Denn hier kommt der eigentliche Geniestreich: Aufschub erzeugt Wachstum, weil in der Zeit des Nicht-Tuns unendlich viele PowerPoint-Präsentationen über das spätere Tun entstehen können. Prokrastination ist der Mutterboden der Strategie-Folie. Alles, was nicht erledigt wird, kann zunächst in Vision verwandelt werden, dann in Roadmap, dann in Taskforce, dann in Stakeholder-Abgleich, dann in Pilotprojekt. Das ist kein Stillstand. Das ist Wertschöpfung durch Vorfeldkommunikation.

Deutschlands Wirtschaft hat zu lange auf Produktion gesetzt. Die Zukunft liegt in der Vorankündigung.

Warum ein Windrad bauen, wenn man fünf Jahre lang Förderanträge, Umweltgutachten, Bürgerdialoge, Trassenprüfungen und Machbarkeitskommunikation erzeugen kann? Das Windrad selbst macht ja am Ende nur Strom. Die Verzögerung aber erzeugt Ausschüsse, Beratungsmandate, Pressegespräche, Krisengipfel und Übergangsfinanzierungen. Also Arbeitsplätze. Prokrastination ist, nüchtern betrachtet, das effizientere Windrad. Es dreht sich nur semantisch.

Und vielleicht ist das die eigentliche deutsche Antwort auf die Energiefrage des 21. Jahrhunderts: nicht die Erzeugung von Strom, sondern die konsequente Vermeidung unnötiger Aktivität. Eine Nation, die ihren Fortschritt nicht mehr daran misst, was sie gemacht hat, sondern daran, wie professionell sie begründen kann, warum etwas noch nicht gemacht wurde.

In diesem Sinne ist der aufgeschobene To-do-Listenpunkt nicht länger ein Makel. Er ist ein Denkmal. Ein kleines, blinkendes Monument deutscher Resilienz. Die unerledigte Aufgabe als patriotischer Beitrag zur Netzstabilität.
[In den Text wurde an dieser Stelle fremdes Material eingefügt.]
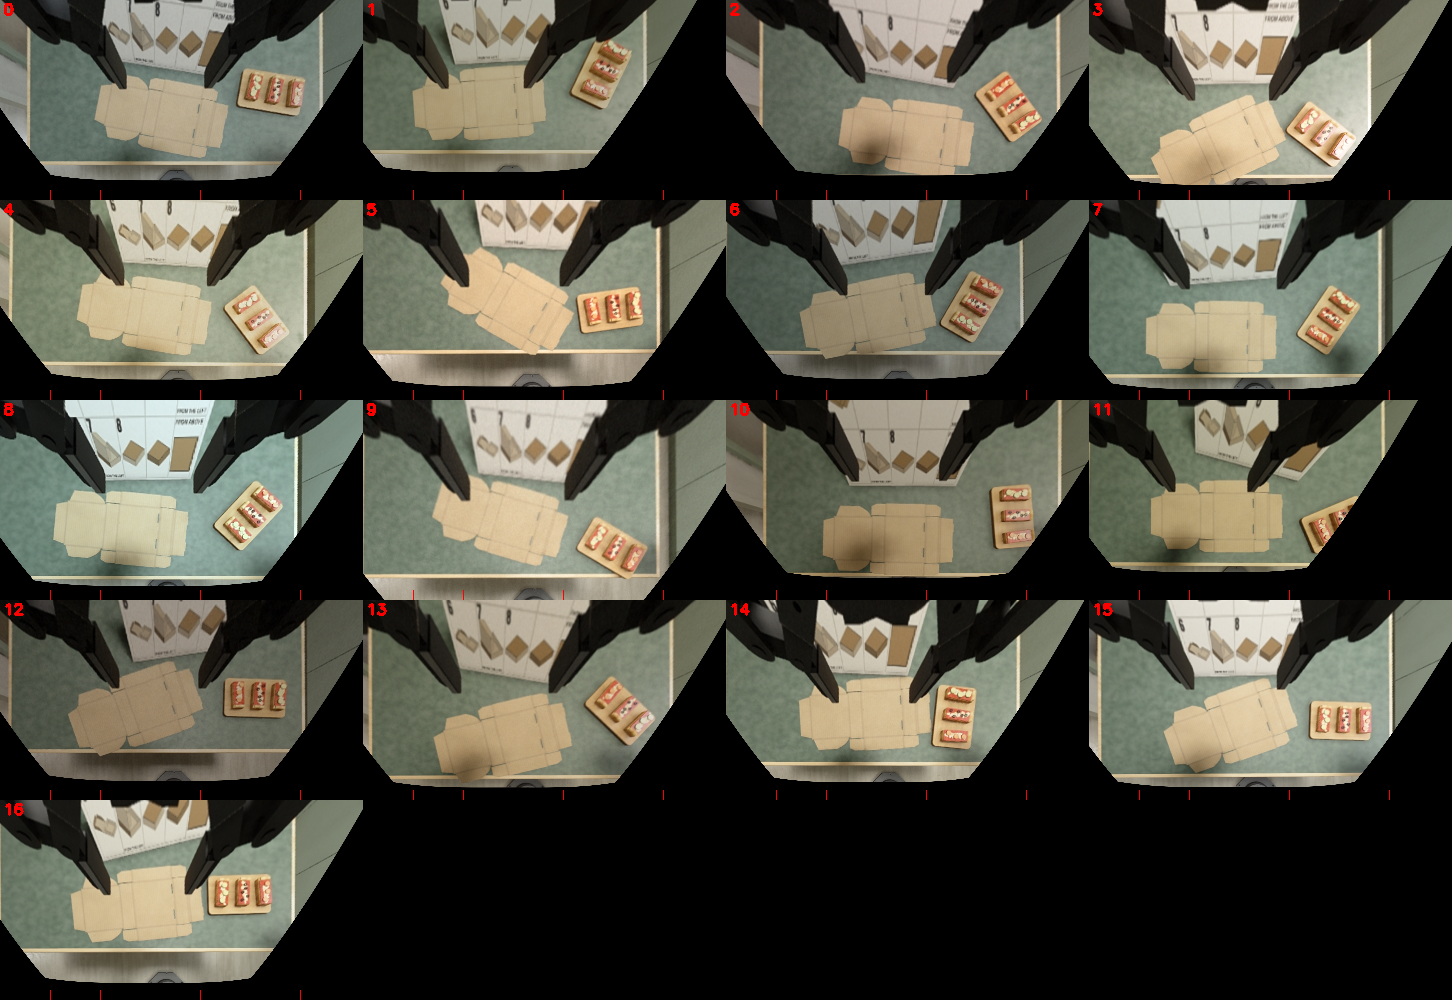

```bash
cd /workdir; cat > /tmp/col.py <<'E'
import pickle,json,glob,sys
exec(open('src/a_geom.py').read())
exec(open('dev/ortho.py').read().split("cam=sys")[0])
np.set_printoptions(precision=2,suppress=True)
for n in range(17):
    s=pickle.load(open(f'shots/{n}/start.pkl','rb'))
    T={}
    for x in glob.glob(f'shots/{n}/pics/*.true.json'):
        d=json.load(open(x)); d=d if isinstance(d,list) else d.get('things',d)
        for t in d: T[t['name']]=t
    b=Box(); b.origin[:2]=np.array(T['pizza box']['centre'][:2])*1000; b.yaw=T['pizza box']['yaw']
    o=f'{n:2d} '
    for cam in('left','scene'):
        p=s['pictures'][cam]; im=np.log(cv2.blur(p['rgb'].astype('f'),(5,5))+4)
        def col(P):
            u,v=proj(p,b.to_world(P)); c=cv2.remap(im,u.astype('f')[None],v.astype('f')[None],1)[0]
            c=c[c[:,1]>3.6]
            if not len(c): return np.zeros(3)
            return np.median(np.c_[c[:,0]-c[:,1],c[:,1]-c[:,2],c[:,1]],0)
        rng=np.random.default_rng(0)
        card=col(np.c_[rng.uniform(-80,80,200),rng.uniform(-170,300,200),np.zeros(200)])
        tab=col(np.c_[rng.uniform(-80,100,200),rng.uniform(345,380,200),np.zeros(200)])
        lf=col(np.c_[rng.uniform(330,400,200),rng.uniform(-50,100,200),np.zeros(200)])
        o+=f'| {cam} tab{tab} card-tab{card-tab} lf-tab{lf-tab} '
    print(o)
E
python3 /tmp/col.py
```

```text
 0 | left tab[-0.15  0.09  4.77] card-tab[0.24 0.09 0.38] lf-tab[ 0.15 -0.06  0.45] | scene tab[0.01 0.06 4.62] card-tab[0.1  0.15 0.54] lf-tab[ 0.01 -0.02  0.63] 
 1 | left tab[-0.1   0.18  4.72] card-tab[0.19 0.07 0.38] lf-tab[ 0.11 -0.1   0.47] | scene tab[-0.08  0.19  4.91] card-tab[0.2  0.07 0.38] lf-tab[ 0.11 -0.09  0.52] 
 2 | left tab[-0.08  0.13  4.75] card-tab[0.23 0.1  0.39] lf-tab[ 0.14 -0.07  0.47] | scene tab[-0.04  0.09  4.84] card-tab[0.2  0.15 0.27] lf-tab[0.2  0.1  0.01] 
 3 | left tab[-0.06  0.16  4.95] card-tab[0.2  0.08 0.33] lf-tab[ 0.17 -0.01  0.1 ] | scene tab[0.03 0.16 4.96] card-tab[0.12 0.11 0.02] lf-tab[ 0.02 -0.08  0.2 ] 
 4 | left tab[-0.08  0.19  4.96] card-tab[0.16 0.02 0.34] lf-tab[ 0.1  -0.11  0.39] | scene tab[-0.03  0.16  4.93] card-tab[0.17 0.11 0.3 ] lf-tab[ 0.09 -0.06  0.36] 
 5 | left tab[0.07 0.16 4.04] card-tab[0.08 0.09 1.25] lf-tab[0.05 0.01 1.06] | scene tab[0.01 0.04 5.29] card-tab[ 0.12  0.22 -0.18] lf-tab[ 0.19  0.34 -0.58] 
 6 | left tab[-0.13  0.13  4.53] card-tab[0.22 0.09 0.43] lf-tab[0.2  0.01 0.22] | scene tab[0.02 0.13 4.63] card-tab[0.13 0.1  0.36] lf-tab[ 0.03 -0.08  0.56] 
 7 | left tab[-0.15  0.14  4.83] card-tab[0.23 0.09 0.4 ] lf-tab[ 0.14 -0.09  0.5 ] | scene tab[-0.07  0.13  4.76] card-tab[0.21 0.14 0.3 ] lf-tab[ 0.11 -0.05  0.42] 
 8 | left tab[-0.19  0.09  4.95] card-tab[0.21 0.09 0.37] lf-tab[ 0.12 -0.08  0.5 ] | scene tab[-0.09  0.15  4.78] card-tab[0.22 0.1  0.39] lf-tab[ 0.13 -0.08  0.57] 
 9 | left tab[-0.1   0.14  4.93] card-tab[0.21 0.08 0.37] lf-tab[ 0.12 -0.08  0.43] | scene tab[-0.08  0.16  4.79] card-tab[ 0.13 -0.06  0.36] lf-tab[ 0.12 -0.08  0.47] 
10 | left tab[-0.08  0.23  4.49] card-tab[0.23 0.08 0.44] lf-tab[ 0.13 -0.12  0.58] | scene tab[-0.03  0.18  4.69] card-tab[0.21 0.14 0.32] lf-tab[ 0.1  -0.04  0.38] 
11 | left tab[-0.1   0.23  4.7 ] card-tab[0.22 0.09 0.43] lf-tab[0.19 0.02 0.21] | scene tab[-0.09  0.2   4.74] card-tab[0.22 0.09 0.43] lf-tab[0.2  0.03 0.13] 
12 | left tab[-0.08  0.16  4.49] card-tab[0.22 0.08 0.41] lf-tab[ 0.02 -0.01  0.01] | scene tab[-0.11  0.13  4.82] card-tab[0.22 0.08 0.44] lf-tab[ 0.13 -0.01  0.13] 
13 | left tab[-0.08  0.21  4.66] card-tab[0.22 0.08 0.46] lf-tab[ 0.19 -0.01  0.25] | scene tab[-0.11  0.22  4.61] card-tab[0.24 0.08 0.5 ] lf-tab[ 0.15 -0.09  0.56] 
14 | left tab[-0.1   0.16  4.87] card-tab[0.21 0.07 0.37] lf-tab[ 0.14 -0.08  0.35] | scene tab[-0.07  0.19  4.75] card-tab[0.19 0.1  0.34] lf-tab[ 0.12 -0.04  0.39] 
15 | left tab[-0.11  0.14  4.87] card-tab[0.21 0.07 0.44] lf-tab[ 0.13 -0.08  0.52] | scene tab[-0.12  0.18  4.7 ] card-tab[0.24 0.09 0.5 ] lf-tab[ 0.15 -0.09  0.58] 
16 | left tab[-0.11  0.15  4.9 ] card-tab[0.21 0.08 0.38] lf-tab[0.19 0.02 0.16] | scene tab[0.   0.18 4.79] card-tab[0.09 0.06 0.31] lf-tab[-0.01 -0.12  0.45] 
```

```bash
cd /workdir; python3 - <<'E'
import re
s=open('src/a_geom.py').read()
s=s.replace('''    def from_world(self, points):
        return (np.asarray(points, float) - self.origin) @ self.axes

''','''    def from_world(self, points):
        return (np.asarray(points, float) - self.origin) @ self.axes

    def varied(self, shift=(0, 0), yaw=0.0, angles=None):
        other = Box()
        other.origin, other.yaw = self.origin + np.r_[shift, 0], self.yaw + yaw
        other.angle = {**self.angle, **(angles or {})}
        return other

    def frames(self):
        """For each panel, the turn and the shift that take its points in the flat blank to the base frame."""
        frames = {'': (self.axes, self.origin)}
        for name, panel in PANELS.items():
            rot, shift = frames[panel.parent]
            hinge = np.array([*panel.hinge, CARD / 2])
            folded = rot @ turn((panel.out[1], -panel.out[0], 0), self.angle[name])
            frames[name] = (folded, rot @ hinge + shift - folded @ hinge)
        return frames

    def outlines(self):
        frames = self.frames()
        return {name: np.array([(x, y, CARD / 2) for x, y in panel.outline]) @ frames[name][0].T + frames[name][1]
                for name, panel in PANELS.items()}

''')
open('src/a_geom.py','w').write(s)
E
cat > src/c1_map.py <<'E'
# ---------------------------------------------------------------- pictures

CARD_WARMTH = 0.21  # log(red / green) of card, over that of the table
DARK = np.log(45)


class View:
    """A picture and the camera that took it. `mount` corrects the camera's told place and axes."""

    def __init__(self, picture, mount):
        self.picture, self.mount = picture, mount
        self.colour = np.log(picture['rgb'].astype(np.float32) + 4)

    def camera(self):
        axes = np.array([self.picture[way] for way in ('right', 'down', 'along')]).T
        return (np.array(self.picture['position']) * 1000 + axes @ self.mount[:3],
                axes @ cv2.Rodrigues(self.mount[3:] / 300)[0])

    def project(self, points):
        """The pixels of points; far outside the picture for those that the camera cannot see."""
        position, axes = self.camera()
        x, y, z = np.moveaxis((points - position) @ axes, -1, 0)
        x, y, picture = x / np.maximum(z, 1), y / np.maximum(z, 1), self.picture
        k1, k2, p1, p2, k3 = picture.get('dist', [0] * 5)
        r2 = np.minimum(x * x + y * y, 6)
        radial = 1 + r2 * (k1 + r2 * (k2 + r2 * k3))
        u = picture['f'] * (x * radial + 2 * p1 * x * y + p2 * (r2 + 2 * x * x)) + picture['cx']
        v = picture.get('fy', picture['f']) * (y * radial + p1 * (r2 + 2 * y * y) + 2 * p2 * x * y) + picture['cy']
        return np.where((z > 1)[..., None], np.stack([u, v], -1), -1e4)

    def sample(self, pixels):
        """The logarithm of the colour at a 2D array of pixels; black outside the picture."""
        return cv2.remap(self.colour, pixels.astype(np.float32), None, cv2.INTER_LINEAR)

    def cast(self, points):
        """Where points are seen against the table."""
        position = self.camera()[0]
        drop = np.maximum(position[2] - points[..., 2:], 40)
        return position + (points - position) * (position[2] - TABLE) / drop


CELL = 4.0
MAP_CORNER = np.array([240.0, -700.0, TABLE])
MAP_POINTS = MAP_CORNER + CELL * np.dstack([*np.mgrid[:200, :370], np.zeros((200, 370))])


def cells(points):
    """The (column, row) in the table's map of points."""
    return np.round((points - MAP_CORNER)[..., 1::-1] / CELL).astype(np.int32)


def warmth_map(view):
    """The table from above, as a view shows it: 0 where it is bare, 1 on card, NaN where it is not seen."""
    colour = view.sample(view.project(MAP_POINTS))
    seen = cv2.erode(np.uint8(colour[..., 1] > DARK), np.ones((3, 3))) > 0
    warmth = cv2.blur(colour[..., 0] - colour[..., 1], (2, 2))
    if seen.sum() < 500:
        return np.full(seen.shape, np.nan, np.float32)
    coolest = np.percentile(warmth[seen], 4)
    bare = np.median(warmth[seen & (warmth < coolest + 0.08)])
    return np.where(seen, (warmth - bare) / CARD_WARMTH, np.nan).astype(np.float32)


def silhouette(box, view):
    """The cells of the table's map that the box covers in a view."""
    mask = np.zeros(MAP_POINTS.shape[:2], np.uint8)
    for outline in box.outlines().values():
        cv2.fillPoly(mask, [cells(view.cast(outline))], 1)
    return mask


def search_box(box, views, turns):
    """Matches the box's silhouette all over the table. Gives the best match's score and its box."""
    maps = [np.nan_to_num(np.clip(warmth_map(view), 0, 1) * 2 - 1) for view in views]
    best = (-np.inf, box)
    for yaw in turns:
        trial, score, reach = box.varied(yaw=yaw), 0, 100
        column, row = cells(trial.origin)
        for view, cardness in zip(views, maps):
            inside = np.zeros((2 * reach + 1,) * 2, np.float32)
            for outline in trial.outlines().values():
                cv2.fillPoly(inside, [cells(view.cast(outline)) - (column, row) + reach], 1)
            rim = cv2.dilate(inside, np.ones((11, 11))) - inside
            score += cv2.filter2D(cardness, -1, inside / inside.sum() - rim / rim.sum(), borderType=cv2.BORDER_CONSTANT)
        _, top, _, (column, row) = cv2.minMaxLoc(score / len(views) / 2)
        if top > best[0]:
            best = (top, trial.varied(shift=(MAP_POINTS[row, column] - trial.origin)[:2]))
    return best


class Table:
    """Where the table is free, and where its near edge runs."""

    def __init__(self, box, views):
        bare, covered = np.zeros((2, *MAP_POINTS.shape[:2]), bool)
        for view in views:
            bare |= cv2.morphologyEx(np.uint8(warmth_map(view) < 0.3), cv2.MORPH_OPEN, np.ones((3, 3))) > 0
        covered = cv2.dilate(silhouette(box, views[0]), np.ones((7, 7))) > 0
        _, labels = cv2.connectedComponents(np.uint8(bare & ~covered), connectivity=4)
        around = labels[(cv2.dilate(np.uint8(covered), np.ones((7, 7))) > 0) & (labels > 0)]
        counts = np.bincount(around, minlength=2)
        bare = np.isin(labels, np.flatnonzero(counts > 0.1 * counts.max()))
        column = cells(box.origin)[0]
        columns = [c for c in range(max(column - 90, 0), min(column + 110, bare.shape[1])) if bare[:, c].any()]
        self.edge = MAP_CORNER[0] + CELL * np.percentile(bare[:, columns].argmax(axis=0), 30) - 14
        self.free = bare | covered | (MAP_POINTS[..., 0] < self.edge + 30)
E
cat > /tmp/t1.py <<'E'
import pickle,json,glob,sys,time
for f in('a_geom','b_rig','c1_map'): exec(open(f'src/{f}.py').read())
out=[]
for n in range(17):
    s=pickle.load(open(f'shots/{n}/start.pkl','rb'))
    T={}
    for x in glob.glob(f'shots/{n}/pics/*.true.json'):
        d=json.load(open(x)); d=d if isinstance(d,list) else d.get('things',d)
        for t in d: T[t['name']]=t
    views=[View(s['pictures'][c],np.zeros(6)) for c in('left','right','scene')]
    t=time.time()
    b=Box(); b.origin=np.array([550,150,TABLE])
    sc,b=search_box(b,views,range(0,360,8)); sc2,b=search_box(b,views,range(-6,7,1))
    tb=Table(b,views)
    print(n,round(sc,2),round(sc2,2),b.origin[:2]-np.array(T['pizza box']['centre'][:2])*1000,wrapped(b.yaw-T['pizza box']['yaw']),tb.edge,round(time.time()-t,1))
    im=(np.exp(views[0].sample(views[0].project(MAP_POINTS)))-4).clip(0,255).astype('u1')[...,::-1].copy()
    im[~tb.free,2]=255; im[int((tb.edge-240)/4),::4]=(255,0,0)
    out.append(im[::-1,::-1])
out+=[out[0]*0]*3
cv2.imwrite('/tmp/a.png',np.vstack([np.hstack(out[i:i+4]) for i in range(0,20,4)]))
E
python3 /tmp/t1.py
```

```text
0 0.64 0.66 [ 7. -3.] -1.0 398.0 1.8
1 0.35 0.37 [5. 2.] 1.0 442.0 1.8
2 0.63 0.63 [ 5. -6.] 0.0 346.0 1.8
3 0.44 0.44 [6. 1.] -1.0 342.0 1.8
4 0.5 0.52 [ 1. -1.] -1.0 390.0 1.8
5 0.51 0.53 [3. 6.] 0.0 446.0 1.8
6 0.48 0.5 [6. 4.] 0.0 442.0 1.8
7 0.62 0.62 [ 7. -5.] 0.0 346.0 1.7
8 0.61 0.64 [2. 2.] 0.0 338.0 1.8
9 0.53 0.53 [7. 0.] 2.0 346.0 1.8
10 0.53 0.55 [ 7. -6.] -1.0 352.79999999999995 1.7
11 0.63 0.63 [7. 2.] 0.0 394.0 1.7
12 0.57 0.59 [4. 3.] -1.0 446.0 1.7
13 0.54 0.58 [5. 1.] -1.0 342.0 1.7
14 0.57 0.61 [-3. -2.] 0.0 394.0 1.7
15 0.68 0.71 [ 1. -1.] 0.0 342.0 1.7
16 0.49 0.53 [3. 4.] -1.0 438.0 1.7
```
Wer heute seine Steuer nicht fertig macht, arbeitet also unter Umständen bereits an der Energiewende. Wer die Website seit acht Monaten relaunchen will, ist vielleicht gar nicht unstrukturiert, sondern ein Pionier postfossiler Geschäftsmodelle. Und wer seit 2022 „nächste Woche wirklich loslegt“, betreibt im Grunde ein persönliches Pumpspeicherkraftwerk der Exekutivfunktion.

Man muss es nur endlich richtig framen.

Vorschlag für die Wirtschaftspolitik 2026: Keine Solarpflicht mehr auf Dächern. Stattdessen: verbindliche Ruhefristen vor jeder Entscheidung, steuerliche Abschreibung für liegengebliebene Projekte, und ein bundesweites Förderprogramm für strategisches Nichtbeginnen.